Chlamydia is extremely common. Around the world an estimated 100 million are infected each year / Rex

Chlamydia is extremely common, with an estimated 100 million people being infected every year

Researchers in the United States say they have developed a vaccine that can protect against chlamydia – the most common sexually transmitted infection in the world.

There have been no trials of a chlamydia vaccine since the 1960s, when a failed attempt led to some people actually becoming more vulnerable to infection.

However, experts at Harvard Medical School believe they have now worked out why the old vaccine did not work and overcome the problem, to produce a vaccine that, in mice, could generate the immune cells needed to protect against infection.

Chlamydia is extremely common. There were 208,755 new infections in England in 2013, and around the world an estimated 100 million are infected each year.

In around half of men, and 70 to 80 per cent of women who get it, there will be no symptoms. However, in some it can cause pain and if left untreated can lead to infertility.
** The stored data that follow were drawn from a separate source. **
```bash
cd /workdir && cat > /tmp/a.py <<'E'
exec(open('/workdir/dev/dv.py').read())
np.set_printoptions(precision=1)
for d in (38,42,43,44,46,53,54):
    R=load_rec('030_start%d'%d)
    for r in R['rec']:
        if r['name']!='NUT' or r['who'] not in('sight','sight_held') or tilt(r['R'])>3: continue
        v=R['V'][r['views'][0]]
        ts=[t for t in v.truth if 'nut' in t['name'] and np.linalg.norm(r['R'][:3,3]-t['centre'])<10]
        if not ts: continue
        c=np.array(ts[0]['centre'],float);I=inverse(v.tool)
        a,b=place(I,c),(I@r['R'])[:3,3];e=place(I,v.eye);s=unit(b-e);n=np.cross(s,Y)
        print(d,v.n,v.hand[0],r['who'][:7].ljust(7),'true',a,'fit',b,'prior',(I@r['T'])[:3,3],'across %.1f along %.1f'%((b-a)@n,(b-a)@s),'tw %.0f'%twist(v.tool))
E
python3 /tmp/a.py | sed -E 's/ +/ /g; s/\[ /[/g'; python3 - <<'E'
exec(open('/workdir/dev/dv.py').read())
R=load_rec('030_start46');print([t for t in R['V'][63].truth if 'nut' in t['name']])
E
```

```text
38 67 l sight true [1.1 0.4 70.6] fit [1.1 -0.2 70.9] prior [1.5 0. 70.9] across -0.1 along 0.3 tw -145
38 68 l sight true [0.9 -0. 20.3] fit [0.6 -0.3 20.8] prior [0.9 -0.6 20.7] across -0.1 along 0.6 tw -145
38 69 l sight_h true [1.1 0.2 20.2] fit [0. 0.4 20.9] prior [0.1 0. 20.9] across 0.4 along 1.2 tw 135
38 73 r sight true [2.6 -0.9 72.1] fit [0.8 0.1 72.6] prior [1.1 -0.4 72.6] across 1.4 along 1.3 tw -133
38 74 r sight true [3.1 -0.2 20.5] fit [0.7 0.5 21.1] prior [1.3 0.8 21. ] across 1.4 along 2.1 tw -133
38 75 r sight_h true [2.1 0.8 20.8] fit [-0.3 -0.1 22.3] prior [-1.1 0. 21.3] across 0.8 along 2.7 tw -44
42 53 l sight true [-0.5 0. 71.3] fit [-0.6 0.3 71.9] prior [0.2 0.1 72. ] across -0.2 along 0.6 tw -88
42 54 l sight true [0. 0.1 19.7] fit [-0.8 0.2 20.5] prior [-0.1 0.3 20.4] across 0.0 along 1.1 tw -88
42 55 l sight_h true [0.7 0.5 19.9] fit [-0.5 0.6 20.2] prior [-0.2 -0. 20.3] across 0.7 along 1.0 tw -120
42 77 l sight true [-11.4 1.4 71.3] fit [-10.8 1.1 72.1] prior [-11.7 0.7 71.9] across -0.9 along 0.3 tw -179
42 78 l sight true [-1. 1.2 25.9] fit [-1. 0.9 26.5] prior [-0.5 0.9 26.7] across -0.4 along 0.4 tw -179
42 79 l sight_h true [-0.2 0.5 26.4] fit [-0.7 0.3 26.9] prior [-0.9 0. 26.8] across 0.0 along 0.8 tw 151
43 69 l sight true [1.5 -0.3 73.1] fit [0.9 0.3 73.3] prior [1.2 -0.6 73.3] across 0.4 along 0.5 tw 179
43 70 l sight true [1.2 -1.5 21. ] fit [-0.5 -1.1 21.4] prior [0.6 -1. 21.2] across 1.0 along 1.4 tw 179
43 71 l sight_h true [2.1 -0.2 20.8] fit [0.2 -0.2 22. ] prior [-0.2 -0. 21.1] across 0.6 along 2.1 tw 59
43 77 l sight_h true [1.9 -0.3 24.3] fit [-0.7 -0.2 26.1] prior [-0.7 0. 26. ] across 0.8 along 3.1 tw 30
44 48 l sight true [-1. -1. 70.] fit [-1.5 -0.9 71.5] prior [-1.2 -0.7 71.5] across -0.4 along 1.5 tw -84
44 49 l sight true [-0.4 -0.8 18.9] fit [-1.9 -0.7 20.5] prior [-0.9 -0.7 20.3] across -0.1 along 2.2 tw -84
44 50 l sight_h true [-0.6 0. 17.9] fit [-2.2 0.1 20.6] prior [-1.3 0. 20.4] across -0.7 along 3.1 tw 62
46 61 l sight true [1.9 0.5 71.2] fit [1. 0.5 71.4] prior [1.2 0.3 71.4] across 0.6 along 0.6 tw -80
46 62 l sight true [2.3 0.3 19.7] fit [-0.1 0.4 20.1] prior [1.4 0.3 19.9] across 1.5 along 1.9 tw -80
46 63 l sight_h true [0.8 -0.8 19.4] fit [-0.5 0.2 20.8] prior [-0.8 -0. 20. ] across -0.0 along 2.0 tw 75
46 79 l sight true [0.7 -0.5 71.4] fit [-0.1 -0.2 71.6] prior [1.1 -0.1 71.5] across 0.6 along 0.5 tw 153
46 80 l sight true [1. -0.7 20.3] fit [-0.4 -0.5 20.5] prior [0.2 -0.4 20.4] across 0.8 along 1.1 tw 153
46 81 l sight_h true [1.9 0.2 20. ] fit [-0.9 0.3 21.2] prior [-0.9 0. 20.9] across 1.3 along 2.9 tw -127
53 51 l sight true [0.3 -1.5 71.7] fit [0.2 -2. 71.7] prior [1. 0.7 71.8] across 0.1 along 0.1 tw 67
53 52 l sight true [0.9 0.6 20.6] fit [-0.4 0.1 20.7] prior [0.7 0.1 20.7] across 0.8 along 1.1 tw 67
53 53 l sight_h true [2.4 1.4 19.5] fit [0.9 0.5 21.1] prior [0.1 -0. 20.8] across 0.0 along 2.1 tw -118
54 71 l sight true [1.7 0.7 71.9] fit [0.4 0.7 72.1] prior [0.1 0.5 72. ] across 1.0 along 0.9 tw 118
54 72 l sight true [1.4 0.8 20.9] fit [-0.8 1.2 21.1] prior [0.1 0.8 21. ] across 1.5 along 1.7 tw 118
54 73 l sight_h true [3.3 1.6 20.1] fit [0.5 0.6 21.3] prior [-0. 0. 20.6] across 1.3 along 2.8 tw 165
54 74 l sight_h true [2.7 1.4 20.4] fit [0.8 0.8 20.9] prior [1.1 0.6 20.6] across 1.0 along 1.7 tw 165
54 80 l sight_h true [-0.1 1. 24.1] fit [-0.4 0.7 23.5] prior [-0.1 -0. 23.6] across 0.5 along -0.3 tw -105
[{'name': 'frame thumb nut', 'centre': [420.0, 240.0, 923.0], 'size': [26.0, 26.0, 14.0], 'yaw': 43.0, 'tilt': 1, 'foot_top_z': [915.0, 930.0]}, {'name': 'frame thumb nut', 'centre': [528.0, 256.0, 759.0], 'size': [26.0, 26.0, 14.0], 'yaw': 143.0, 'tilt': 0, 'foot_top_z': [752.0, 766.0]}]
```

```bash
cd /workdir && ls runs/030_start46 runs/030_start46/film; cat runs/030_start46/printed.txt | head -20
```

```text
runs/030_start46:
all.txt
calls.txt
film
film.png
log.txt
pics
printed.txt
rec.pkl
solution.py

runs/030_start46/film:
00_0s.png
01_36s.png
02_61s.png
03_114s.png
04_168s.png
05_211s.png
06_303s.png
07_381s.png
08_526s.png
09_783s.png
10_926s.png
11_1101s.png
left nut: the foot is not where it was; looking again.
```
It is a bigger problem in low income countries, in areas with poor sanitation and infrastructure, where the bacteria which causes the infection, chlamydia trachomatis, is spread through personal contact and even by flies, infecting people via the eyes, and causing a condition called trachoma – the biggest preventable cause of blindness in the world.

The new vaccine has so far only worked in mice, but the researchers behind it said their results were “very surprising and exciting”, and that the vaccine worked against a number of different chlamydia strains.

It is thought that previous vaccines did not work because they were delivered by injection into the skin or muscles. This kind of vaccination often does not spread immunity to the mucous membranes – such as around the genitalia and the eyes – that are inflamed by a chlamydia infection.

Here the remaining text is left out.